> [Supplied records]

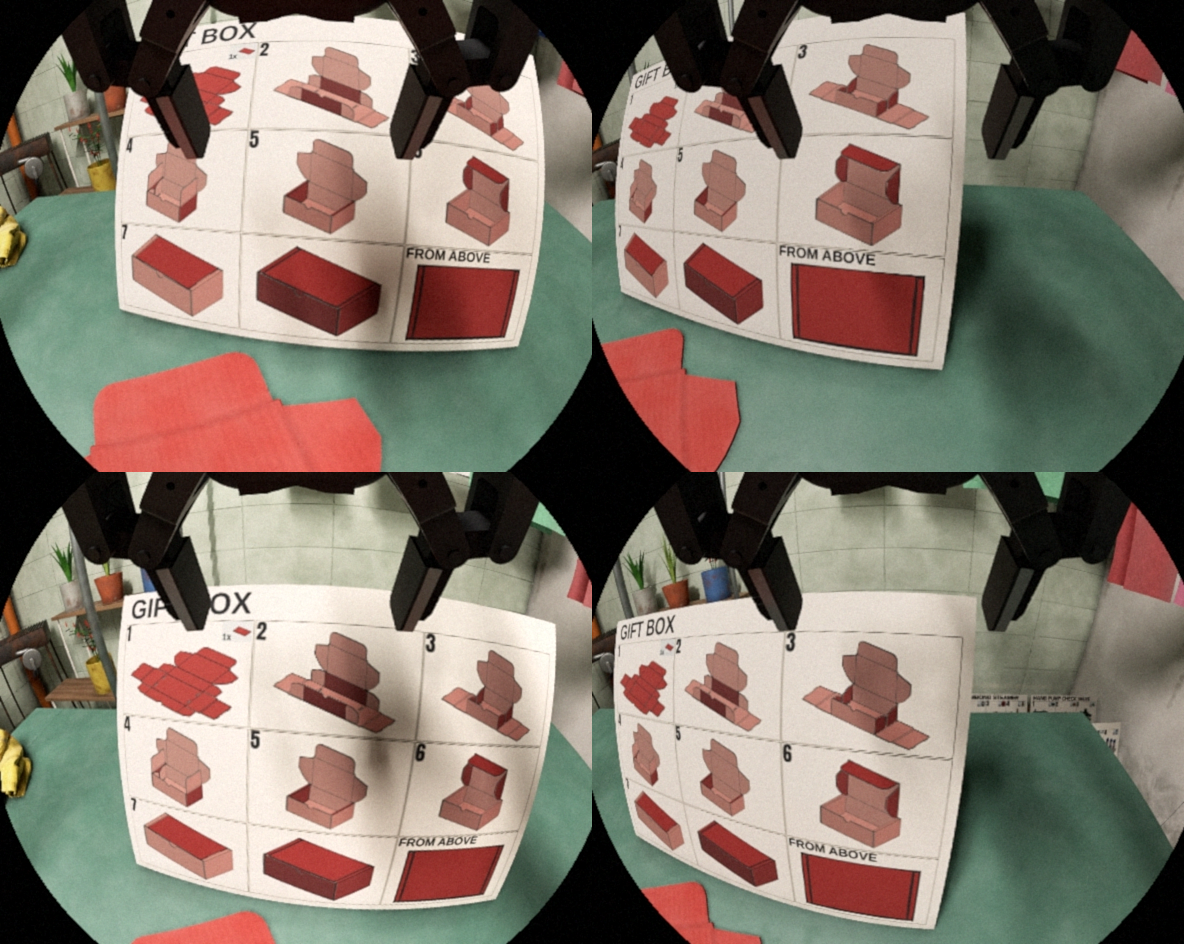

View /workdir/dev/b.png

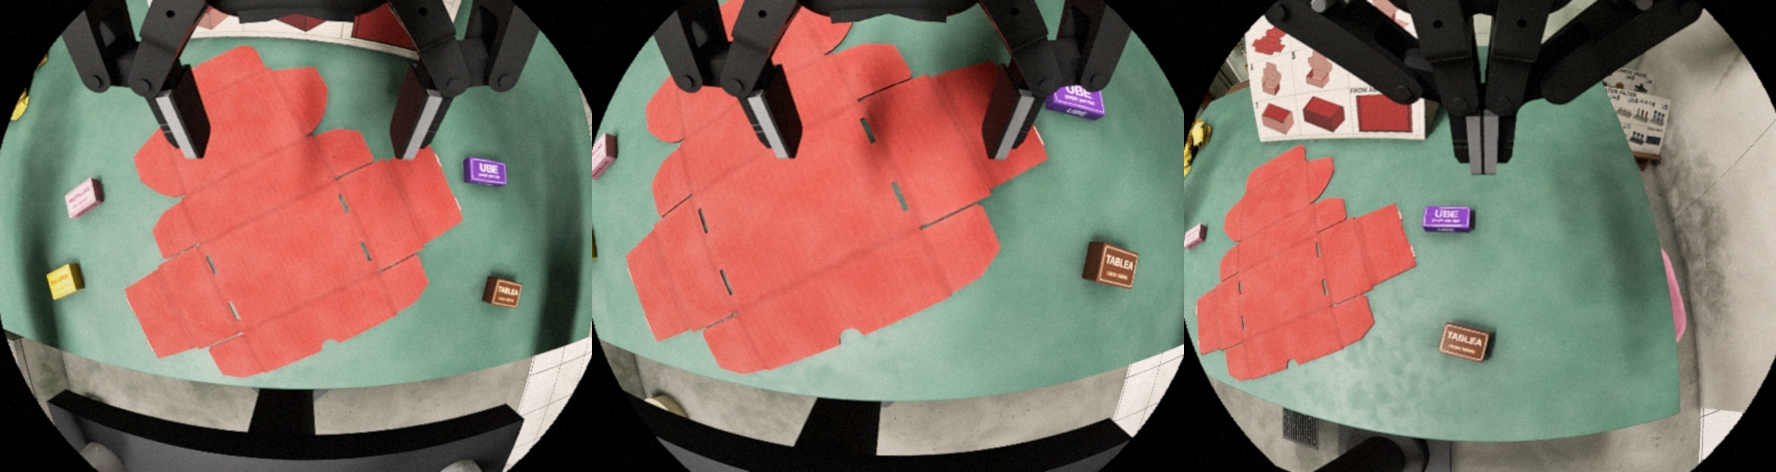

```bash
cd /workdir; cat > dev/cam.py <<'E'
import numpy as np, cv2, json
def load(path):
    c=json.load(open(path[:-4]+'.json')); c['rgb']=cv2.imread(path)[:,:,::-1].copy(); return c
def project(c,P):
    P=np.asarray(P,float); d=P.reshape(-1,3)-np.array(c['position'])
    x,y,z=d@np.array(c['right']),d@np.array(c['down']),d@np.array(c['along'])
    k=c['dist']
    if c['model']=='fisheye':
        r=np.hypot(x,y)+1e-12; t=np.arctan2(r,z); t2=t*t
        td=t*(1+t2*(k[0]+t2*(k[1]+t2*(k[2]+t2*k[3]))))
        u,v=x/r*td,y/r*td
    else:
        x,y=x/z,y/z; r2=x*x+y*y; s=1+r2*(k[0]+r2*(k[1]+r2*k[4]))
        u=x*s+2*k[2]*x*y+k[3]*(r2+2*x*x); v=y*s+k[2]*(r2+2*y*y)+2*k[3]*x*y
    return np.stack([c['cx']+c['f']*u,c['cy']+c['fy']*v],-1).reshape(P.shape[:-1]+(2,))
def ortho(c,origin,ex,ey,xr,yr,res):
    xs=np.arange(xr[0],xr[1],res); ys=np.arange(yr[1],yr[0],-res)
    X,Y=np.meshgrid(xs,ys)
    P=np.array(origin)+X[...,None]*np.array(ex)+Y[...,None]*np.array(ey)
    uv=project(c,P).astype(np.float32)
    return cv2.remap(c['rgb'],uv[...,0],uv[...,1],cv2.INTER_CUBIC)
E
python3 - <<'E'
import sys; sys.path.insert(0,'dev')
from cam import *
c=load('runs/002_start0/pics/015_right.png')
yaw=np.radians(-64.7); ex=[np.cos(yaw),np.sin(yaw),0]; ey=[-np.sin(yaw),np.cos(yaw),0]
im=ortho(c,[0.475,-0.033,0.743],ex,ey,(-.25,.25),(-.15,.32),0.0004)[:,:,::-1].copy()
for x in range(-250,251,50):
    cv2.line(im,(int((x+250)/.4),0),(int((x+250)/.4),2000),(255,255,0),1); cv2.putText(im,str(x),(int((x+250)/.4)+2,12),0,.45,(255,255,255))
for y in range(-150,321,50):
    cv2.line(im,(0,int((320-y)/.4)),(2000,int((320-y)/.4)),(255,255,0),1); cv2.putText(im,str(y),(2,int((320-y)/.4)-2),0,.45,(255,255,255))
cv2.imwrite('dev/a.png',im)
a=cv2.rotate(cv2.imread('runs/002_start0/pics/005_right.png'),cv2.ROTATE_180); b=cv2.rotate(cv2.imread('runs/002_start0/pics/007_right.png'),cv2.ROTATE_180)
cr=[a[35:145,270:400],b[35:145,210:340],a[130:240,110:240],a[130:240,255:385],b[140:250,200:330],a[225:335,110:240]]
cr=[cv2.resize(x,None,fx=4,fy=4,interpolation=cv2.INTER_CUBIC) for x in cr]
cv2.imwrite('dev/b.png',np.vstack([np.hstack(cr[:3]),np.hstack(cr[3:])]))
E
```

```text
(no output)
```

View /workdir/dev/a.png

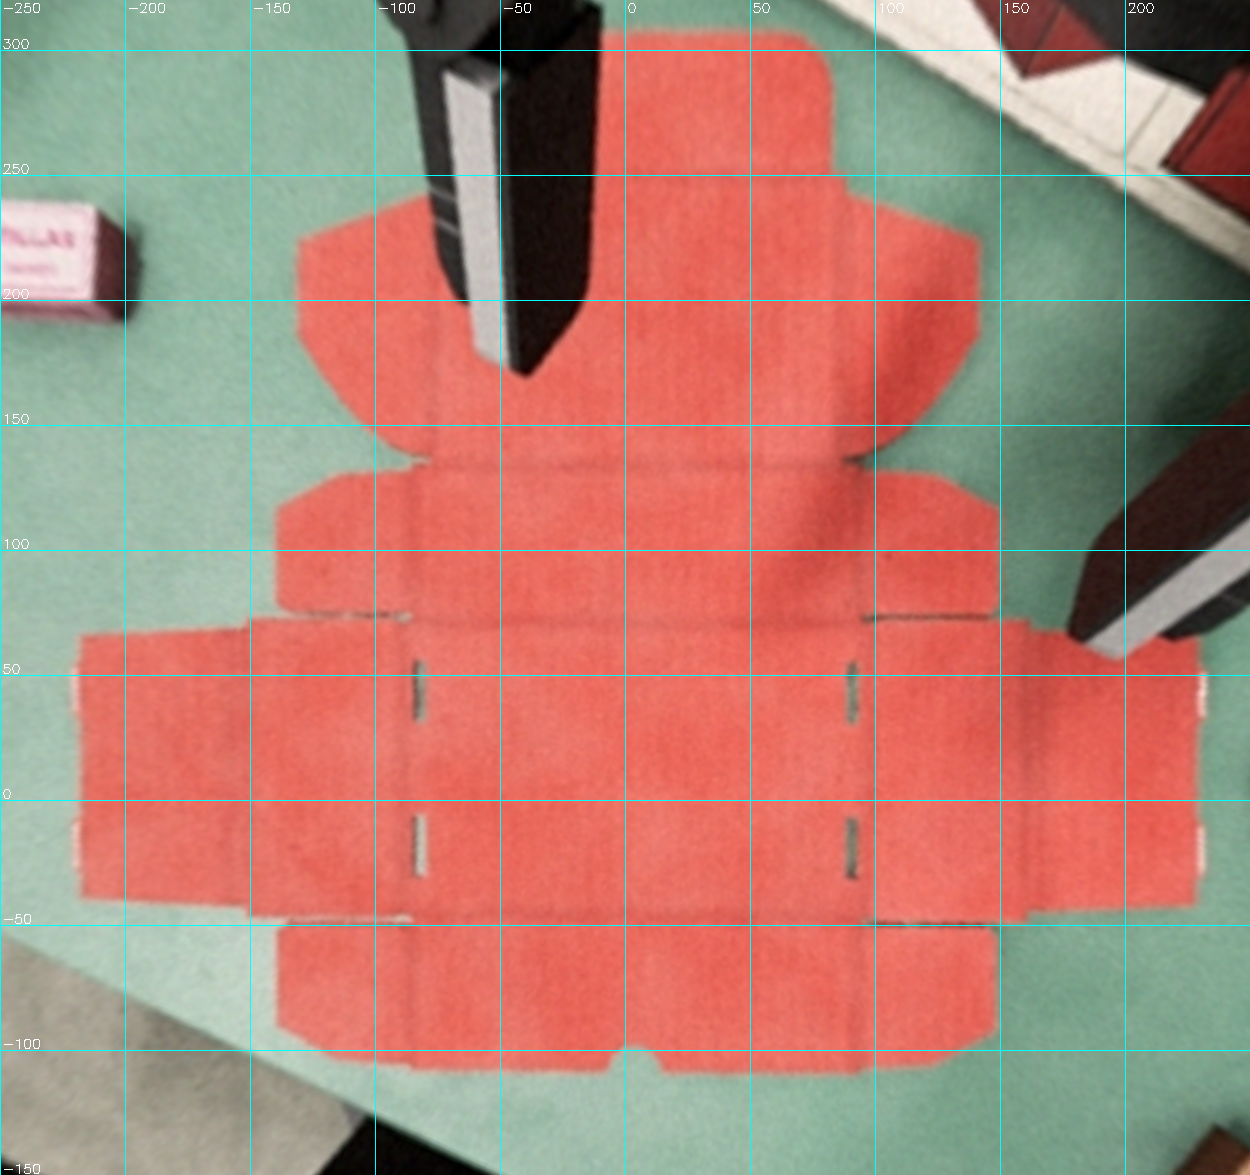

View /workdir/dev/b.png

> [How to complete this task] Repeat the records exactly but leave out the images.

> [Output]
View /workdir/dev/b.png


```bash
cd /workdir; cat > dev/cam.py <<'E'
import numpy as np, cv2, json
def load(path):
    c=json.load(open(path[:-4]+'.json')); c['rgb']=cv2.imread(path)[:,:,::-1].copy(); return c
def project(c,P):
    P=np.asarray(P,float); d=P.reshape(-1,3)-np.array(c['position'])
    x,y,z=d@np.array(c['right']),d@np.array(c['down']),d@np.array(c['along'])
    k=c['dist']
    if c['model']=='fisheye':
        r=np.hypot(x,y)+1e-12; t=np.arctan2(r,z); t2=t*t
        td=t*(1+t2*(k[0]+t2*(k[1]+t2*(k[2]+t2*k[3]))))
        u,v=x/r*td,y/r*td
    else:
        x,y=x/z,y/z; r2=x*x+y*y; s=1+r2*(k[0]+r2*(k[1]+r2*k[4]))
        u=x*s+2*k[2]*x*y+k[3]*(r2+2*x*x); v=y*s+k[2]*(r2+2*y*y)+2*k[3]*x*y
    return np.stack([c['cx']+c['f']*u,c['cy']+c['fy']*v],-1).reshape(P.shape[:-1]+(2,))
def ortho(c,origin,ex,ey,xr,yr,res):
    xs=np.arange(xr[0],xr[1],res); ys=np.arange(yr[1],yr[0],-res)
    X,Y=np.meshgrid(xs,ys)
    P=np.array(origin)+X[...,None]*np.array(ex)+Y[...,None]*np.array(ey)
    uv=project(c,P).astype(np.float32)
    return cv2.remap(c['rgb'],uv[...,0],uv[...,1],cv2.INTER_CUBIC)
E
python3 - <<'E'
import sys; sys.path.insert(0,'dev')
from cam import *
c=load('runs/002_start0/pics/015_right.png')
yaw=np.radians(-64.7); ex=[np.cos(yaw),np.sin(yaw),0]; ey=[-np.sin(yaw),np.cos(yaw),0]
im=ortho(c,[0.475,-0.033,0.743],ex,ey,(-.25,.25),(-.15,.32),0.0004)[:,:,::-1].copy()
for x in range(-250,251,50):
    cv2.line(im,(int((x+250)/.4),0),(int((x+250)/.4),2000),(255,255,0),1); cv2.putText(im,str(x),(int((x+250)/.4)+2,12),0,.45,(255,255,255))
for y in range(-150,321,50):
    cv2.line(im,(0,int((320-y)/.4)),(2000,int((320-y)/.4)),(255,255,0),1); cv2.putText(im,str(y),(2,int((320-y)/.4)-2),0,.45,(255,255,255))
cv2.imwrite('dev/a.png',im)
a=cv2.rotate(cv2.imread('runs/002_start0/pics/005_right.png'),cv2.ROTATE_180); b=cv2.rotate(cv2.imread('runs/002_start0/pics/007_right.png'),cv2.ROTATE_180)
cr=[a[35:145,270:400],b[35:145,210:340],a[130:240,110:240],a[130:240,255:385],b[140:250,200:330],a[225:335,110:240]]
cr=[cv2.resize(x,None,fx=4,fy=4,interpolation=cv2.INTER_CUBIC) for x in cr]
cv2.imwrite('dev/b.png',np.vstack([np.hstack(cr[:3]),np.hstack(cr[3:])]))
E
```

```text
(no output)
```

View /workdir/dev/a.png


View /workdir/dev/b.png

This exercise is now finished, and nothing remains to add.